Noutro passo, os controles externo e interno eficientes, a devida prestação de contas, o controle
independente, aparelhado por um bom sistema de informação, regulação contábil, econômica e
financeira, além das normas sancionatórias, levam a um ambiente melhor, ao qual pode-se chamar,
figurativamente, de purgatório. Inobstante, com a inserção da transparência, atingir-se-á o melhor
estágio, no qual a boa governança se consubstanciará com gastos eficientes, econômicos, eficazes e
efetivos.
Sabe-se que o poder precisa ser limitado, visto que essa limitação representa, em última análise, a
preservação dos direitos fundamentais. Mas, se o controle reclama eficiência e eficácia dos controlados,
antes deverá impor eficiência e eficácia, visto que não é permitido, a ninguém, exigir o que não é
capaz de dar ou fazer.
A sociedade deverá participar, mas antes deverá conhecer o controle, saber como funciona e que
benefícios pode trazer. Tem-se também que caminhar para a profissionalização da administração, pois
só assim ter-se-á a boa gestão.
Sobreleve-se que o controle interno, tão relevante na consecução dos objetivos mencionados,
não pode se mimetizar com a administração, numa relação promíscua e viciada de tergiversação e
subserviência. Em um sistema virtuoso de controle interno, este é efetivo, permanente, independente
com garantias de atuação. A gestão deve reconhecer que um bom controle interno é, antes de tudo,
uma prestimosa fonte de informações para adoção de decisões seguras.
É importante pontuar que o processo de controle deve ser célere. Tal necessidade tem suas
razões. A primeira é inerente à duração razoável do processo que, como é cediço, traduz-se em
direito fundamental. A segunda razão tem estreita relação com a efetividade, pois um processo de
apuração lento é certamente estéreo, tanto no eixo pedagógico quanto no da restauração do erário
desfalcado.
Cumpre conclamar, ainda, o Legislativo, importante instrumento de controle, a aproveitar melhor os
frutos do controle externo na sua atividade legiferante. As leis devem coibir os desvios por meio da
sua força coativa e, ao mesmo tempo, aparelhar as demais estruturas de controle no exercício de suas
tarefas, com um sistema normativo preciso.
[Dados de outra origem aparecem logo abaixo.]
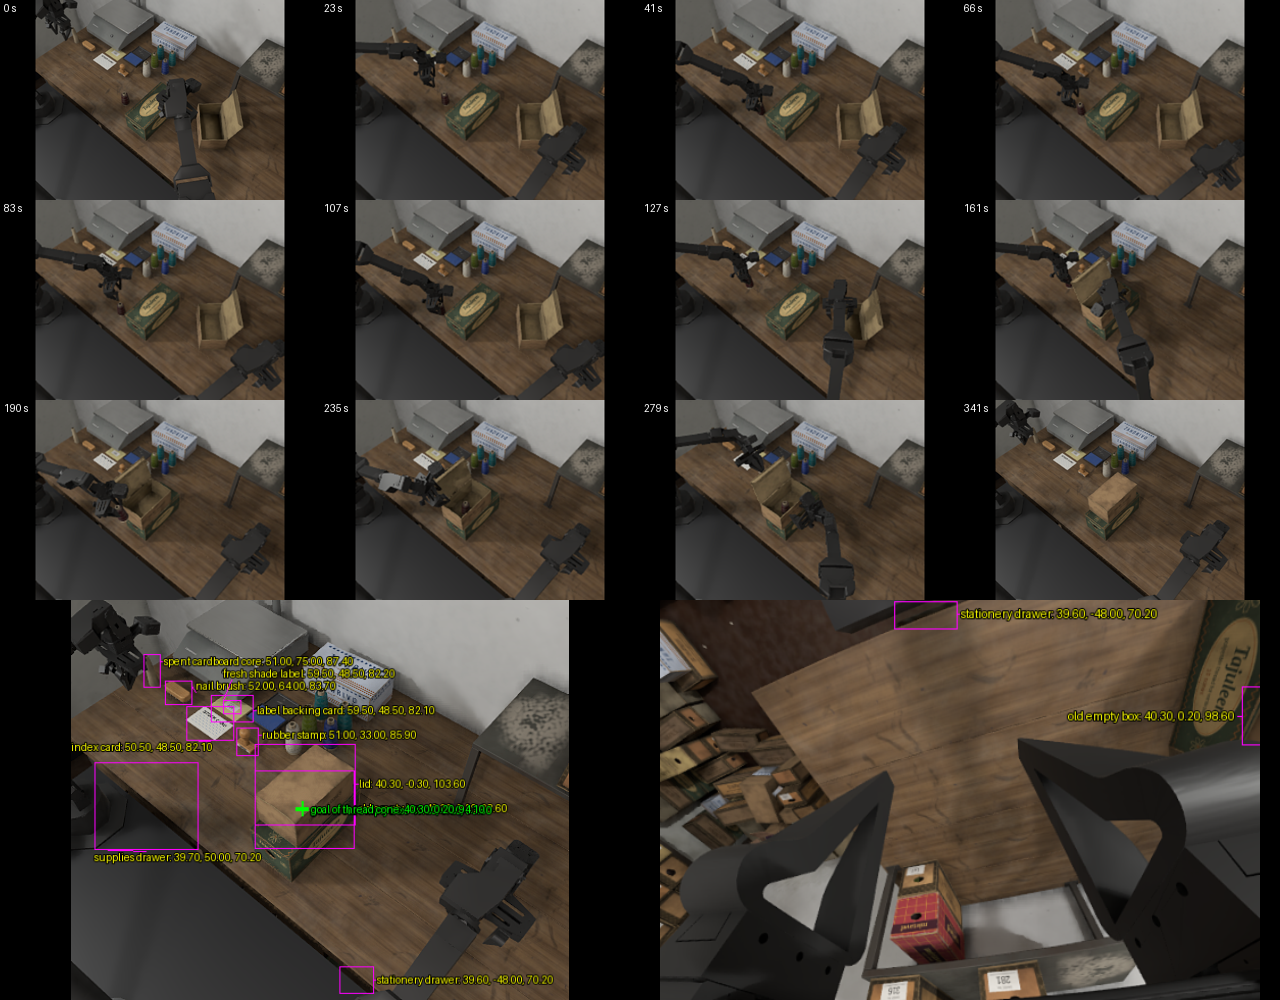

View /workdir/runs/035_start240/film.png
Por fim, deve-se registrar que a efetividade do controle público passa também por maior aproximação
e troca de experiências entre os órgãos de controle. Posicionamentos, aliás, diretamente relacionados
ao lema da Organização Internacional de Entidades Fiscalizadoras (Intosai): “experiência mútua em
benefício de todos”.
De igual modo, se o desejo de Simón Bolívar era de uma só América Latina, continua sendo sonho —
neste continente que insiste em manter suas “veias abertas” — promover a sua integração. Para tanto
os órgãos de controle muito podem contribuir para a adoção de medidas que reduzam a desigualdade
e a pobreza. Alguns poderiam dizer que é utopia esse pensar, mas, como enaltece o escritor uruguaio
Eduardo Galeano, a utopia existe tão somente para que a gente não desista de caminhar.